Suggest that they trust nobody. Ordinary folks don’t have the expertise to track down phishing emails, and most certainly, malicious links anywhere. Ask a techie? I offer that for family and friends.

As for voice fakes, these are wicked. Some have suggested using a secret codeword with relatives who might be faked for ransom demands etc.

I don’t even want to click on the “personalized” URL that my auto service provider sends, as that might encourage the salespeople. But they hide the tracking URL.

If it takes hovering over every URL for a hardened techie like me, pity the average person.

Thinking about a home proxy box to sanitize things. ISP’s won’t do it because they are in on the scams (IMO) and outside and AV services cost to do a nontrivial job.

Have been thinking about this for some time. Has to be dead-simple, bulletproof and zero-maintenance. Not much to ask?

JohnFen a year ago

Why are you considering your parents as some sort of special case? Your question is equally appropriate regarding anyone of any age.

In any case, I would advise everyone (including your parents) to have a safe word/phrase such that everyone knows that if that word or phrase is not used in a important communication, then it isn't really from them.

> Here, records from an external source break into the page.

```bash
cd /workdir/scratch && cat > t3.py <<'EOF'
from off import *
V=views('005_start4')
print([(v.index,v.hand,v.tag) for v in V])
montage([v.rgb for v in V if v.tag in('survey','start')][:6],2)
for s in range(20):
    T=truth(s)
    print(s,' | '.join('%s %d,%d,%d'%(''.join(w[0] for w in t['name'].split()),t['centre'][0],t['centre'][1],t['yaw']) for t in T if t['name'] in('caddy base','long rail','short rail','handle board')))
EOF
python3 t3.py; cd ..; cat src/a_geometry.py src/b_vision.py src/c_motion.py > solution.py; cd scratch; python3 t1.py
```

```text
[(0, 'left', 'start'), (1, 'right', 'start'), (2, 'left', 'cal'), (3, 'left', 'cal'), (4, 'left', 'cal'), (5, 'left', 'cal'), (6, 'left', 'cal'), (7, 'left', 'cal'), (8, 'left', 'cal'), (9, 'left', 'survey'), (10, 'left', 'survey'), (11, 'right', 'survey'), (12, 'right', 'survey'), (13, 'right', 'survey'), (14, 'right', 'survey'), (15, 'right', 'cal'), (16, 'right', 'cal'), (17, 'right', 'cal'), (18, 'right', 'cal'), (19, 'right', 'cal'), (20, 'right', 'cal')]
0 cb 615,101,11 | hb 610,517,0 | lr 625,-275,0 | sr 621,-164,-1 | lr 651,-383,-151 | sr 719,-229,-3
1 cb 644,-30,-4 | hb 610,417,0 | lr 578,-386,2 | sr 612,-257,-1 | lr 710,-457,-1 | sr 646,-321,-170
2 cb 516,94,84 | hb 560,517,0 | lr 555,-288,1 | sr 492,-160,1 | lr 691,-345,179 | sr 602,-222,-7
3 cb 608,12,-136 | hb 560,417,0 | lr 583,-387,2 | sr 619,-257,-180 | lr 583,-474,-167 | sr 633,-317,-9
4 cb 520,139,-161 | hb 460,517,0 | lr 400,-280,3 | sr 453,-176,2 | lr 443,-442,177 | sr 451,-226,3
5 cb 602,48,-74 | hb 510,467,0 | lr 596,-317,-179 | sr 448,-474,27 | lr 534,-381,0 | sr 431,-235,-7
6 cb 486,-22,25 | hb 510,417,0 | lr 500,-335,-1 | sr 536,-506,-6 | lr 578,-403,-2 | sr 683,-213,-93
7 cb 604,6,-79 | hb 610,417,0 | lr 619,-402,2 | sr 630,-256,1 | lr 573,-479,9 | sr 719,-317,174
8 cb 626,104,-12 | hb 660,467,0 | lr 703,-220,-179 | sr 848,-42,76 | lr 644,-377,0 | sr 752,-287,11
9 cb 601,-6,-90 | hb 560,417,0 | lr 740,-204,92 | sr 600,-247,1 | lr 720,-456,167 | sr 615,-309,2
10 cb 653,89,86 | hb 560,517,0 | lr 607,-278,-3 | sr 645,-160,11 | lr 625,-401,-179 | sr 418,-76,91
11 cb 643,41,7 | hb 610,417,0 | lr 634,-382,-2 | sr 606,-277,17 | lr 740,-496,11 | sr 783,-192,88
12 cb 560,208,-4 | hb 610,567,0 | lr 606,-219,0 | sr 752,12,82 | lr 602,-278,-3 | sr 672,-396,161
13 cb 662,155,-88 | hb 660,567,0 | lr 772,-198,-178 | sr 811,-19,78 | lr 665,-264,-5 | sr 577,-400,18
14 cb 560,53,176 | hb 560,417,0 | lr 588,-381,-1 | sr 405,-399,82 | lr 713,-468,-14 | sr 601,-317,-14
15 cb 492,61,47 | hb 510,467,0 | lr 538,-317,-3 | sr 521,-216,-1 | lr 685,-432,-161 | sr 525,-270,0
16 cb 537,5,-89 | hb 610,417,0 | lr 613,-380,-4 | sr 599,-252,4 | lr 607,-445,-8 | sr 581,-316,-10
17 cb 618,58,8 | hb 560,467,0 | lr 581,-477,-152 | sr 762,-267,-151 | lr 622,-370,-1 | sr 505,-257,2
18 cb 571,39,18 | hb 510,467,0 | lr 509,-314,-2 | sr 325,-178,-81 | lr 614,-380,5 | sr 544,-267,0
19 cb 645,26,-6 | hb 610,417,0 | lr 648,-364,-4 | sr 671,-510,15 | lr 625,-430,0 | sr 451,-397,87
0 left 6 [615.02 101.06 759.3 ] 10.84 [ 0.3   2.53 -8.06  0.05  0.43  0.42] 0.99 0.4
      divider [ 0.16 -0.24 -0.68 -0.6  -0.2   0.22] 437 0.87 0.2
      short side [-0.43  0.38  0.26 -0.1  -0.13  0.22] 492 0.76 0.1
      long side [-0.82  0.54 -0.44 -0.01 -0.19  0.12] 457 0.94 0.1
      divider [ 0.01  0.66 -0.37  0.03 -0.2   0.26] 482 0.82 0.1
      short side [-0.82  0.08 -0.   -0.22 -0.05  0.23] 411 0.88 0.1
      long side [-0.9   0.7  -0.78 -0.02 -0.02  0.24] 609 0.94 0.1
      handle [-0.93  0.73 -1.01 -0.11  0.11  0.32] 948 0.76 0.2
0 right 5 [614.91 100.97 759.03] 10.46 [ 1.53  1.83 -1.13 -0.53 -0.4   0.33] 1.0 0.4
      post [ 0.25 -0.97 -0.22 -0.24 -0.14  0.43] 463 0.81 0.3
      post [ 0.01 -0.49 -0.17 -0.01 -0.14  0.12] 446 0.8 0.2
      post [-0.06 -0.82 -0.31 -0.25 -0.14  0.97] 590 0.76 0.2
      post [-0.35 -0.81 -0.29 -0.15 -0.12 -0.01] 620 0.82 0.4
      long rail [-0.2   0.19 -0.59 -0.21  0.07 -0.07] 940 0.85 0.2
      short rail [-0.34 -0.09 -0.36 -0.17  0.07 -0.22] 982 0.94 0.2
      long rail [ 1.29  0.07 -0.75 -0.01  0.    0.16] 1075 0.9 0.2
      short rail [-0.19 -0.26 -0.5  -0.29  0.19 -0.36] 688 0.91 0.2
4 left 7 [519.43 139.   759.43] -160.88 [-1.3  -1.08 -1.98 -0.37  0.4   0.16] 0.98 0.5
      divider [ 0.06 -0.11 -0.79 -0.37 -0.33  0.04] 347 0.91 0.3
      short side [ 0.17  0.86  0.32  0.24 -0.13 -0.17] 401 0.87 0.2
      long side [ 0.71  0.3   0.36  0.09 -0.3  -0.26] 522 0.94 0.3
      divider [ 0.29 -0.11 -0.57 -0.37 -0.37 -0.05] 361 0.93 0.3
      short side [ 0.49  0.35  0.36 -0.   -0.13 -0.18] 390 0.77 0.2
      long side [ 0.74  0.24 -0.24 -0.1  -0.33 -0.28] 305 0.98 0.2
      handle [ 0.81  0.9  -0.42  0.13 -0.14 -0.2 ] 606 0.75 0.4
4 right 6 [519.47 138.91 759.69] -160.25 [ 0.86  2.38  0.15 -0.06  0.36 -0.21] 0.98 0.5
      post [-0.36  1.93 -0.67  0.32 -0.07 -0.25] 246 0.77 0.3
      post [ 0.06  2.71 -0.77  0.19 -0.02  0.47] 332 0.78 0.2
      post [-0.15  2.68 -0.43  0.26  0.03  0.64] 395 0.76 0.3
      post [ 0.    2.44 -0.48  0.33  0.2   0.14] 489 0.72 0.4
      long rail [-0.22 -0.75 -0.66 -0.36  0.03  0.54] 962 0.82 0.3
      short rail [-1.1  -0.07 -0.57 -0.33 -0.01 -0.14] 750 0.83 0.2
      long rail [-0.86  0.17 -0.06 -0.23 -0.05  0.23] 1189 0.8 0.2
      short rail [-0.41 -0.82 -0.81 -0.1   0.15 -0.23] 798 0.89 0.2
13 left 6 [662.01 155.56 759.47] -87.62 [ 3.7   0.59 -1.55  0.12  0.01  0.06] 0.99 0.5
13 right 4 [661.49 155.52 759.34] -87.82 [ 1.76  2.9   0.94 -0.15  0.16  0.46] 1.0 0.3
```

Beyond that, the usual safety rules apply: never click on links, never talk to businesses if they call you (look up their number and call them back if it seems important), etc.

  • badrunawayOP a year ago

    So, my reasoning is little stupid but it goes like this. I am in my 30s. Let's say if I lose all my money in a scam also - I have time to earn it back and still make it back. Whereas our elders (parents are 60+) who have savings and rely on their savings and can't really earn now - and also have lot of medical bills to pay with their age ==== for them it's like one-shot ending right? That's why I considered them as special case.

    • JohnFen a year ago

      That's not stupid reasoning, and I don't know you or your parents. But in the short snippet you wrote, I was interpreting your question as being based on the supposition that your parents are somehow too naive or inexperienced to understand and protect themselves. That's the part that I question.

      Particularly since the answer to your question is no different than if you asked the question about anybody of any age.

      • badrunawayOP a year ago

        I guess I need to tell them to not even send any personal detail / bank detail to anyone including me. I sort of felt like may be there is a better solution than just trusting them to follow this. Like we have insurance for death kind of scenarios and medical insurance.. some sort of systematic protection would have been better.

orbat a year ago

Shit, how do I protect myself from evolving AI-based scams? I'm middle-aged and not in the IT industry anymore, and scams like the Booking.com (I think it was?) one where the scammers were able to send valid emails almost got me already.

  • badrunawayOP a year ago

    That's also a fear I have. But having grown up on internet it helps in adjusting to these changes fast. Secondly, I got a degree in CS and been a developer for a decade so yeah I know a video can be a deepfake instinctively. It's harder to scam us than a generation who retired already when deepfake/deepvoicecloning arrived and may be never had a CS exposure.